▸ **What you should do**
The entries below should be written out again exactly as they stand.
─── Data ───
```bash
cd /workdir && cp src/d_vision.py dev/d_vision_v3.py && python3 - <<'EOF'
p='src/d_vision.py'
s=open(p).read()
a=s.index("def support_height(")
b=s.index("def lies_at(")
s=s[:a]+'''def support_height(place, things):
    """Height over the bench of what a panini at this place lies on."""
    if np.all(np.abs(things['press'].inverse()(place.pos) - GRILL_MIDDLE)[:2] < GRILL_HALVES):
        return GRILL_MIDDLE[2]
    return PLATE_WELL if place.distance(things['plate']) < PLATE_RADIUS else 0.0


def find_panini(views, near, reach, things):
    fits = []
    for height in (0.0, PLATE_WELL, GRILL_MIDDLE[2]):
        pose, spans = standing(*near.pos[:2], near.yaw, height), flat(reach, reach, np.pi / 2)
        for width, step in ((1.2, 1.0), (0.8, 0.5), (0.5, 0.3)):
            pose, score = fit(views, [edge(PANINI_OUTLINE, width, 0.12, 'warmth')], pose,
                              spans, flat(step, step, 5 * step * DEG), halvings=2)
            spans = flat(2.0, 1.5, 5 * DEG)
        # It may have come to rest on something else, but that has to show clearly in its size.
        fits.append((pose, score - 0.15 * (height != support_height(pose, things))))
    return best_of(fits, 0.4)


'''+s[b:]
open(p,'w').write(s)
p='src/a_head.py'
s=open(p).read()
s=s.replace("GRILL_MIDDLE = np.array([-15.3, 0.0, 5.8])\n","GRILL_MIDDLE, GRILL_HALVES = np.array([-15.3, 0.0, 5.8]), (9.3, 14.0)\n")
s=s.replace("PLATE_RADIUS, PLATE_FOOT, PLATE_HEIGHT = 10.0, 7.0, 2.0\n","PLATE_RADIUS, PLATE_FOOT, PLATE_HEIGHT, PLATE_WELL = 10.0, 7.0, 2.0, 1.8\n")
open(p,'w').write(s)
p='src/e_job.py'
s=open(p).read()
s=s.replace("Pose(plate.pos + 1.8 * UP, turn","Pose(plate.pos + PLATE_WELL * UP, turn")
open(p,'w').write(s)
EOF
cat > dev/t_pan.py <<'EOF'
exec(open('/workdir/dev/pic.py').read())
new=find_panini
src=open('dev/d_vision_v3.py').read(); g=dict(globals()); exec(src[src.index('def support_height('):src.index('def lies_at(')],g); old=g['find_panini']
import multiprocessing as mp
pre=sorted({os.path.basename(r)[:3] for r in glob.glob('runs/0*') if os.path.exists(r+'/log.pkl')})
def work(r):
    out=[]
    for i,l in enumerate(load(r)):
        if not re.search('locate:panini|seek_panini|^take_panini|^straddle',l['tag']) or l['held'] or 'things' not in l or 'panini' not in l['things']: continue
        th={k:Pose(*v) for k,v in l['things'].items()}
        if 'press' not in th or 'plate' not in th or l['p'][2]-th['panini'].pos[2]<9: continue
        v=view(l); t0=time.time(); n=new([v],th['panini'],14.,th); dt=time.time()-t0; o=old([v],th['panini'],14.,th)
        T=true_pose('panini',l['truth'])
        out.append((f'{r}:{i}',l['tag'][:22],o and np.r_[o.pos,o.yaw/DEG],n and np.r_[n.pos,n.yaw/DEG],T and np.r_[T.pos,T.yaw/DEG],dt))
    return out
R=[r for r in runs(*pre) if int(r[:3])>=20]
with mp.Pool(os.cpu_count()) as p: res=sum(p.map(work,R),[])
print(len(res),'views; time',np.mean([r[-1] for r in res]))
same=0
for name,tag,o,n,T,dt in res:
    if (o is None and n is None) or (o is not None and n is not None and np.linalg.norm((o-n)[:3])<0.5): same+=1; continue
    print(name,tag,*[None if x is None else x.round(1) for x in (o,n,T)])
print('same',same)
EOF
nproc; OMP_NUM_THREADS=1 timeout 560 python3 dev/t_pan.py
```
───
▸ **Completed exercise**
```bash
cd /workdir && cp src/d_vision.py dev/d_vision_v3.py && python3 - <<'EOF'
p='src/d_vision.py'
s=open(p).read()
a=s.index("def support_height(")
b=s.index("def lies_at(")
s=s[:a]+'''def support_height(place, things):
    """Height over the bench of what a panini at this place lies on."""
    if np.all(np.abs(things['press'].inverse()(place.pos) - GRILL_MIDDLE)[:2] < GRILL_HALVES):
        return GRILL_MIDDLE[2]
    return PLATE_WELL if place.distance(things['plate']) < PLATE_RADIUS else 0.0


def find_panini(views, near, reach, things):
    fits = []
    for height in (0.0, PLATE_WELL, GRILL_MIDDLE[2]):
        pose, spans = standing(*near.pos[:2], near.yaw, height), flat(reach, reach, np.pi / 2)
        for width, step in ((1.2, 1.0), (0.8, 0.5), (0.5, 0.3)):
            pose, score = fit(views, [edge(PANINI_OUTLINE, width, 0.12, 'warmth')], pose,
                              spans, flat(step, step, 5 * step * DEG), halvings=2)
            spans = flat(2.0, 1.5, 5 * DEG)
        # It may have come to rest on something else, but that has to show clearly in its size.
        fits.append((pose, score - 0.15 * (height != support_height(pose, things))))
    return best_of(fits, 0.4)


'''+s[b:]
open(p,'w').write(s)
p='src/a_head.py'
s=open(p).read()
s=s.replace("GRILL_MIDDLE = np.array([-15.3, 0.0, 5.8])\n","GRILL_MIDDLE, GRILL_HALVES = np.array([-15.3, 0.0, 5.8]), (9.3, 14.0)\n")
s=s.replace("PLATE_RADIUS, PLATE_FOOT, PLATE_HEIGHT = 10.0, 7.0, 2.0\n","PLATE_RADIUS, PLATE_FOOT, PLATE_HEIGHT, PLATE_WELL = 10.0, 7.0, 2.0, 1.8\n")
open(p,'w').write(s)
p='src/e_job.py'
s=open(p).read()
s=s.replace("Pose(plate.pos + 1.8 * UP, turn","Pose(plate.pos + PLATE_WELL * UP, turn")
open(p,'w').write(s)
EOF
cat > dev/t_pan.py <<'EOF'
exec(open('/workdir/dev/pic.py').read())
new=find_panini
src=open('dev/d_vision_v3.py').read(); g=dict(globals()); exec(src[src.index('def support_height('):src.index('def lies_at(')],g); old=g['find_panini']
import multiprocessing as mp
pre=sorted({os.path.basename(r)[:3] for r in glob.glob('runs/0*') if os.path.exists(r+'/log.pkl')})
def work(r):
    out=[]
    for i,l in enumerate(load(r)):
        if not re.search('locate:panini|seek_panini|^take_panini|^straddle',l['tag']) or l['held'] or 'things' not in l or 'panini' not in l['things']: continue
        th={k:Pose(*v) for k,v in l['things'].items()}
        if 'press' not in th or 'plate' not in th or l['p'][2]-th['panini'].pos[2]<9: continue
        v=view(l); t0=time.time(); n=new([v],th['panini'],14.,th); dt=time.time()-t0; o=old([v],th['panini'],14.,th)
        T=true_pose('panini',l['truth'])
        out.append((f'{r}:{i}',l['tag'][:22],o and np.r_[o.pos,o.yaw/DEG],n and np.r_[n.pos,n.yaw/DEG],T and np.r_[T.pos,T.yaw/DEG],dt))
    return out
R=[r for r in runs(*pre) if int(r[:3])>=20]
with mp.Pool(os.cpu_count()) as p: res=sum(p.map(work,R),[])
print(len(res),'views; time',np.mean([r[-1] for r in res]))
same=0
for name,tag,o,n,T,dt in res:
    if (o is None and n is None) or (o is not None and n is not None and np.linalg.norm((o-n)[:3])<0.5): same+=1; continue
    print(name,tag,*[None if x is None else x.round(1) for x in (o,n,T)])
print('same',same)
EOF
nproc; OMP_NUM_THREADS=1 timeout 560 python3 dev/t_pan.py
```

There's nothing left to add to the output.